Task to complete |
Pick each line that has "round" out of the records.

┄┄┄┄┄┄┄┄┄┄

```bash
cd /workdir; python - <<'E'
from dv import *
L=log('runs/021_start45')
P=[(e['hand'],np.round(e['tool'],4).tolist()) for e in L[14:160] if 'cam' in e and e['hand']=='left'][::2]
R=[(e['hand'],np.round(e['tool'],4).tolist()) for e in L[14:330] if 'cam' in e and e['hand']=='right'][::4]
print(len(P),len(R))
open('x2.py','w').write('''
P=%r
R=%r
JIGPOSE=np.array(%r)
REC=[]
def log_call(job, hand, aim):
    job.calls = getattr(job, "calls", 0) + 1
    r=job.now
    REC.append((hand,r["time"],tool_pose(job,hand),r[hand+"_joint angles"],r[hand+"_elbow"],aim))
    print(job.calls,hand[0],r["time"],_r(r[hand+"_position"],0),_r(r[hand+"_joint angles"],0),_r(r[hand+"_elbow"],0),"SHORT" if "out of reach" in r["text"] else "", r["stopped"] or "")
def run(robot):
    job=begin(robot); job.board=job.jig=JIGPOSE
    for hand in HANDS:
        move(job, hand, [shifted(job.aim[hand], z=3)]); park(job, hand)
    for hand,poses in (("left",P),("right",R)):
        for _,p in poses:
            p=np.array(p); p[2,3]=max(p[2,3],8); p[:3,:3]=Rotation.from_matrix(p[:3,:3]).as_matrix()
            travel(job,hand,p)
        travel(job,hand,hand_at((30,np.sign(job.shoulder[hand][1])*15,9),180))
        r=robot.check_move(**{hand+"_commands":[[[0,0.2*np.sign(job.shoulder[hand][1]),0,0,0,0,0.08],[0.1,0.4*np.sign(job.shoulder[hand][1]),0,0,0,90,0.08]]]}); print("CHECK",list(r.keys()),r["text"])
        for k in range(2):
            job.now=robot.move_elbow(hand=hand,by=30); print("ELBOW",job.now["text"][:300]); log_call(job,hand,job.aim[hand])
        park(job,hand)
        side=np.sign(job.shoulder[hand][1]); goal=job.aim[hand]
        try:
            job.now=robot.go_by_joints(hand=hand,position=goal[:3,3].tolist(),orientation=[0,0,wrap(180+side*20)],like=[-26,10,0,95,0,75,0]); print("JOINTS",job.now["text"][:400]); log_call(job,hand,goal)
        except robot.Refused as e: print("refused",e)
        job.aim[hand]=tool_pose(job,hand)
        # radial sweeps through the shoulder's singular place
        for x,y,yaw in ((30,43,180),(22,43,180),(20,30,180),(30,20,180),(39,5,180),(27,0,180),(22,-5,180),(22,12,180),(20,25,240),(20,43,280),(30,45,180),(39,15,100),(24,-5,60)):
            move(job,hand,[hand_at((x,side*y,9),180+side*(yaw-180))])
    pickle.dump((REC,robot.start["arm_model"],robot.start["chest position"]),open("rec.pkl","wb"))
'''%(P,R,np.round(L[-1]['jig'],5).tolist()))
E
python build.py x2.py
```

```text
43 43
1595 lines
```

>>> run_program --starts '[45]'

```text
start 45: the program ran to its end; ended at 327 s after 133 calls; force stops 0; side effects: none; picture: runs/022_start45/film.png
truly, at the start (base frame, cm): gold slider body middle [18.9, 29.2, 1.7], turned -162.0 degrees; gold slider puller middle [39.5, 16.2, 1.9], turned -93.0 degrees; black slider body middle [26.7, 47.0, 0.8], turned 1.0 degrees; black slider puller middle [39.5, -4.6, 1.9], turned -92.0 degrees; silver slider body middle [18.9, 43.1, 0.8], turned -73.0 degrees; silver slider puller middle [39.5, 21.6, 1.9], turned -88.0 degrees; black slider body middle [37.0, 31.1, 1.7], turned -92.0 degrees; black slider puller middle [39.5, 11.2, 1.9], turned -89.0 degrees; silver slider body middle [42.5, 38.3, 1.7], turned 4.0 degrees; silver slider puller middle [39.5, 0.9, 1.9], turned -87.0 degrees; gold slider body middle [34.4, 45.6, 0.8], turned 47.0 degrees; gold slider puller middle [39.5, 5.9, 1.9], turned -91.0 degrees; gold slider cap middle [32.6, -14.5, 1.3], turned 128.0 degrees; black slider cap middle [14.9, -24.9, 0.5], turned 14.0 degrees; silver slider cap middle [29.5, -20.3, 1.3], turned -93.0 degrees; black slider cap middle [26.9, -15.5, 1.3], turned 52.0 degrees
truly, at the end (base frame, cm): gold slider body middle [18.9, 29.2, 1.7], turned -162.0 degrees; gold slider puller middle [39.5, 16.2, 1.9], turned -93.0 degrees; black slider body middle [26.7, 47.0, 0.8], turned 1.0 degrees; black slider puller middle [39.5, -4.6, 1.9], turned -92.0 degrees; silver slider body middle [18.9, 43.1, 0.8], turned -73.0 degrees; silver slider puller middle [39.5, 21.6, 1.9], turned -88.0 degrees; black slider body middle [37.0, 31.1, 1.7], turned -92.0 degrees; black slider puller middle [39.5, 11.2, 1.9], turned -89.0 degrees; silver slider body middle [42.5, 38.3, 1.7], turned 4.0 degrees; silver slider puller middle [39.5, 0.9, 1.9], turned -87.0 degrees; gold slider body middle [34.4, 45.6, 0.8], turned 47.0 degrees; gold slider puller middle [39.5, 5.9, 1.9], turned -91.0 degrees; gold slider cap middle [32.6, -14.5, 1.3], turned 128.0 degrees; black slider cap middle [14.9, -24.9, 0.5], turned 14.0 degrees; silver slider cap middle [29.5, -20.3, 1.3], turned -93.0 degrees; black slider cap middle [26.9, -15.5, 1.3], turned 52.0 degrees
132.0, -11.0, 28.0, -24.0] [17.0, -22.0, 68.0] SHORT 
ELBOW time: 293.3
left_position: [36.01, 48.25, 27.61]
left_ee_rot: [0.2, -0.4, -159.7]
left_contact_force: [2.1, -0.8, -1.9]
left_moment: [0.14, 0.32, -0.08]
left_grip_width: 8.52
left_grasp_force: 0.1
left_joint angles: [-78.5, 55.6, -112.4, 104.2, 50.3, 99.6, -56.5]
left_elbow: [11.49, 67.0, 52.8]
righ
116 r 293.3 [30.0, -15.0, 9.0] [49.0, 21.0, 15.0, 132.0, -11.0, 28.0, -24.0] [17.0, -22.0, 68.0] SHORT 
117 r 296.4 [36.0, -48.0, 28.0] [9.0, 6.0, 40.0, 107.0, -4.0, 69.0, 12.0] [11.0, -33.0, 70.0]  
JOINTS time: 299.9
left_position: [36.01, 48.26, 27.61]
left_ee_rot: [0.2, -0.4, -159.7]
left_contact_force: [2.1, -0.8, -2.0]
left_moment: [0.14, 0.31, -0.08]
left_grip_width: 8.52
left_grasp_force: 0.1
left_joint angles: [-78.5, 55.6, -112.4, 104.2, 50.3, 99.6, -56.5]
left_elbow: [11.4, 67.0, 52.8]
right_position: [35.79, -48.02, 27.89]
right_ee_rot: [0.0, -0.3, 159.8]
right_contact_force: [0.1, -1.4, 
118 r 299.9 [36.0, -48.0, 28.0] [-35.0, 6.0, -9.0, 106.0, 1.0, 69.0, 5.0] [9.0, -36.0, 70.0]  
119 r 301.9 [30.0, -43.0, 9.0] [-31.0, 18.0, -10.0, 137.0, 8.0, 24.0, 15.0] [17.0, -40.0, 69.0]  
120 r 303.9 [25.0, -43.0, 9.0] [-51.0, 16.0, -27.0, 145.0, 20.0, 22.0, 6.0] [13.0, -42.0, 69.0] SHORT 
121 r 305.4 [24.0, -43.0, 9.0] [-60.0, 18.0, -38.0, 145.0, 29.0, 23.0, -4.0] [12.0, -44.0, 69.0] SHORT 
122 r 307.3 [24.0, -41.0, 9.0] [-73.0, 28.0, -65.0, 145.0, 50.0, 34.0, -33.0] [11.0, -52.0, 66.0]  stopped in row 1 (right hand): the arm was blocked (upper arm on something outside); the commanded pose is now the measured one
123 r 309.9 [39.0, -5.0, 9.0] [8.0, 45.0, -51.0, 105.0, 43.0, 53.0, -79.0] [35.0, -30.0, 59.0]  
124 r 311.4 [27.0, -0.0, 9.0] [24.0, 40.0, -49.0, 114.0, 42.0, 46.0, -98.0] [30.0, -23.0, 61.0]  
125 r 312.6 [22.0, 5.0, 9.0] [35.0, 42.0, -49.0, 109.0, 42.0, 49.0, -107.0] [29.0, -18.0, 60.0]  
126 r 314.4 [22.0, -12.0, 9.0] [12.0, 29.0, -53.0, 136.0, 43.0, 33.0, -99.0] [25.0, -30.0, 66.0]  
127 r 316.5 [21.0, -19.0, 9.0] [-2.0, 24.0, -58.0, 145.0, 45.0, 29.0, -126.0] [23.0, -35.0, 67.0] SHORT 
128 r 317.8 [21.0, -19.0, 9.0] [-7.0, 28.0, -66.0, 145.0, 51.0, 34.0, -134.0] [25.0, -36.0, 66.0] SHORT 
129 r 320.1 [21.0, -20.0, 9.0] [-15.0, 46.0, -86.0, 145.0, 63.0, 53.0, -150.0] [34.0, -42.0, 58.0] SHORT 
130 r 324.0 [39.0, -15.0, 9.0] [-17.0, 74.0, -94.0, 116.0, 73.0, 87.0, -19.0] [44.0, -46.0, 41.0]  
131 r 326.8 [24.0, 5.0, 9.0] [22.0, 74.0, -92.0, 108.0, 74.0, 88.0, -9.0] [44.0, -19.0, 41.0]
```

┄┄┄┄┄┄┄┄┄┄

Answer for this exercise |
P=[(e['hand'],np.round(e['tool'],4).tolist()) for e in L[14:160] if 'cam' in e and e['hand']=='left'][::2]
R=[(e['hand'],np.round(e['tool'],4).tolist()) for e in L[14:330] if 'cam' in e and e['hand']=='right'][::4]
'''%(P,R,np.round(L[-1]['jig'],5).tolist()))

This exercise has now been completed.